Lee Cullens wrote:

Wayne Davison wrote:

On Sun, Aug 21, 2005 at 02:43:50PM -0400, Lee Cullens wrote:
The most logical place to ask this question is this rsync forum, but
no one has yet even acknowledged the issue.


I was hoping that a MacOS user would respond and help you out since this
issue appears to be specific to MacOS.

As for why the rename is happening, that's how rsync updates all the
files (unless overridden via options) -- it creates a new version and
renames it over the old version.  The main reason for this is because of
how the rsync algorithm works, but it is also a very safe idiom in that
any process that has the file open (such as when a program is using the
binary as read-only swap) is not disrupted as it would be if new data
was simply written out to the old inode.

I assume the root issue has to do with something non-Posix going on with
the files in that directory, but I don't know enough about MacOS to be
able to speculate about what that might be.

..wayne..

Thank you for the reply Wayne,

Yes, that makes sense and, of course, yet another reading of the man pages gives that impression if one is properly attuned :-) So, the option to override this behavior would be "--inplace" I assume, and do yo know of any caveats regarding such locally? If I might be so naive, may I also ask about the "-H" option? OS X Darwin is BSD with Apple's own twists thrown in, and uses a lot of hard links, symbolic links and their own "aliases" to present the file system to the GUI user. I am creating first a full direct (no intermediate image) clone with asr of my working volume "Mirrored_HD_Set" to an external HD "LaCie_Disk_A" (or B or C ...) as a bootable volume and I know from testing that just reversing source and destination in asr restores a fully functional working volume. In the file system "LaCie_Disk_A" is a mount point in /Volumes/ but I notice the mount point of "Mirrored_HD_Set" is actually a symbolic link to (guess what) "Mirrored_HD_Set/" (wherever that is) just to give you an idea of the hijinks. Now, I am using the rsync options "-axEuvv --delete --exclude-from=..." (so far) to differentially update the clone. On initial readings of the rsync man pages I included the -H option, but on subsequent readings I took it out. Can you tell me if I might be wrong in doing so?

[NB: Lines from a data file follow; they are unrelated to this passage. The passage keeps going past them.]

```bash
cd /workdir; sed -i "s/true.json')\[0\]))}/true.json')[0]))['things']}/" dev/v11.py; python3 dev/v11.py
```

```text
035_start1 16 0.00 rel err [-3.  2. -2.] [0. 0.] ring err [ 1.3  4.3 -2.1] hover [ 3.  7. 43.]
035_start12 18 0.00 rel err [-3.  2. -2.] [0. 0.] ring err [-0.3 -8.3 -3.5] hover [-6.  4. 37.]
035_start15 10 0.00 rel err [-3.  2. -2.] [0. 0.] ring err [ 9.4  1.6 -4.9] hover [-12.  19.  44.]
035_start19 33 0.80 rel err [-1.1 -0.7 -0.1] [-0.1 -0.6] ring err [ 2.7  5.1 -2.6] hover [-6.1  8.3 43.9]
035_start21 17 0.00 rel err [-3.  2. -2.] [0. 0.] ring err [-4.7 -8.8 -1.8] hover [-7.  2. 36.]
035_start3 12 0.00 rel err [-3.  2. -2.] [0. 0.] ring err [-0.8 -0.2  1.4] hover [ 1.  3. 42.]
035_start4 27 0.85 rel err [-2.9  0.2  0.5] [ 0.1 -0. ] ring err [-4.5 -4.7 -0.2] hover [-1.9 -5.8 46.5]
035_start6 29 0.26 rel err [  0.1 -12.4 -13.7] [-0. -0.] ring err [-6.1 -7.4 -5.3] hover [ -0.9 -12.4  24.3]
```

Thanks again for your reply - it was greatly appreciated,
Lee C

Wayne,

Sorry for missing such an obvious (in hind sight) thought. I removed /System/Library/CoreServices/ from my excludes file and included the rsync --inplace option and the issue is resolved :-) The differentially updated clone is still bootable and seems ok. I might add that the issue is resolved locally at least, because using the --inplace option is probably not the best way for a remote transfer. Maybe the rsync developers will think about the OS X peculiarities in the future and possibly find a solution :-)

Anyway, as a last consideration before the ultimate test of restoring to my working volume from the updated clone, I'm reviewing my choice of not using the -H option. On initial readings of the rsync man pages I included the -H option, but on subsequent readings I took it out. Any thoughts?